News agencies' fear over impact of copyright law proposals

Press agencies, freelances and campaigners fear a Government shake-up of copyright law will make newsgathering “less viable”.

t is claimed that a number of sections of the Enterprise and Regulation Reform Bill, currently going through Parliament, would weaken copyright.

And last month a consortium of press agencies – including Associated Press, Thomson Reuters, Press Association and Getty Images – submitted a formal challenge to the Bill.

In addition to flagging up certain sections, the group expressed concern over the fact that copyright laws could be enacted by secondary legislation – without the full scrutiny of Parliament.

The consortium’s Letter Before Claim, sent to Business Secretary Vince Cable, was the first step in initiating a judicial review process.

Areas of concern include:

Widening exceptions to copyright. Amongst other things, this would extend fair dealing for “quotation, criticism and review” and “parody, caricature and pastiche”.

Paul Ellis, co-founder of campaign group Stop 43, said: “The ostensible purpose of all of the proposed copyright changes is to stimulate economic growth.

“Most economists agree that growth comes from the provision of strong, enforceable property rights, and functioning markets within which to trade.

“Why, then, in the name of growth, is the Government attempting to weaken creators’ property rights, confiscate their property, and remove markets via exceptions to copyright?”

The shortening life of copyright. This proposal would remove transitional provisions in the 1988 Copyright Act and shorten the term of protection for many unpublished works.

The consortium said the proposal “again removes the ability of owners of copyrighted works to be compensated for the commercial use of their property”.

Extended collective licensing. Collecting societies currently issue licences for some uses of copyright works belonging to their members, and redistribute the licence fees.

Sign-up would be automatic, so the collecting societies would be able to licence non-members’ works unless the authors opt out of the scheme.

The consortium said that this would allow “for third party organisations to commercially exploit the copyrighted works of others without their prior consent”.

Reuters global editor, news rights and access, Nicole Courtney-Leaver said: “From our perspective newsgathering costs an awful lot of money and if we’re not able to pull back any of that money through licensing it’s got to figure that newsgathering then becomes a less viable opportunity for us.

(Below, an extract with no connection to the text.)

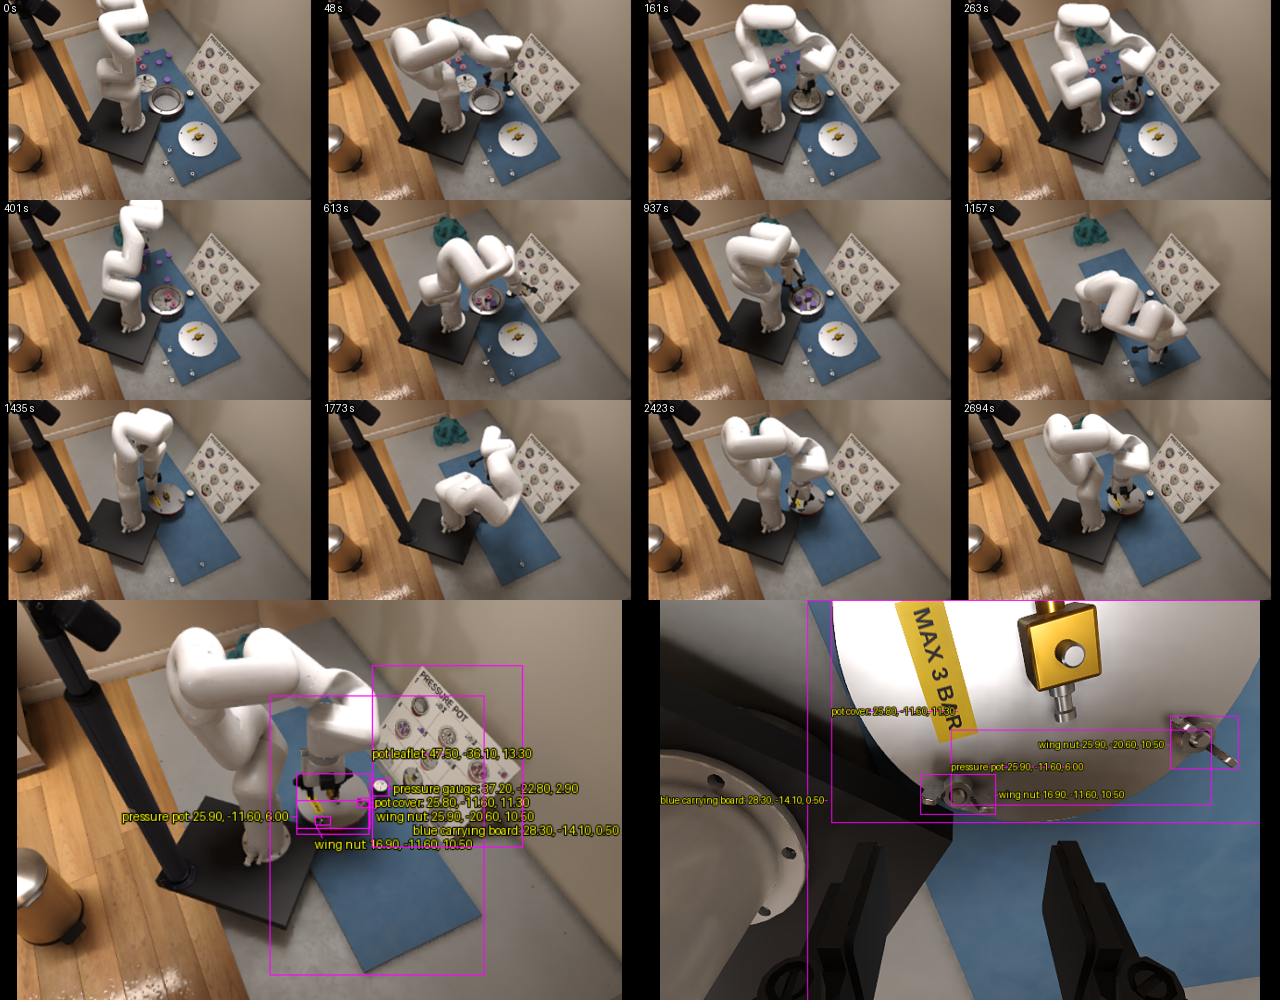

“All the agencies are in the same boat at this stage. As are all freelance photographers, all freelance journalists.”

Courtney-Leaver said there seemed to be “very little understanding” of how the copyright changes will work practically because “so little research has gone into it”.

Former lawyer Lord Clement-Jones, a copyright expert, is currently in the process of amending the bill and told Press Gazette he is confident issues can be resolved.

“There is certainly a case to answer,” he said. “A number of very challenging questions will be put to the Government during the course of the

Enterprise Bill and I hope that we can amend the Bill through the Lords process so that it reaches a proper consensus on the value of intellectual property rights.”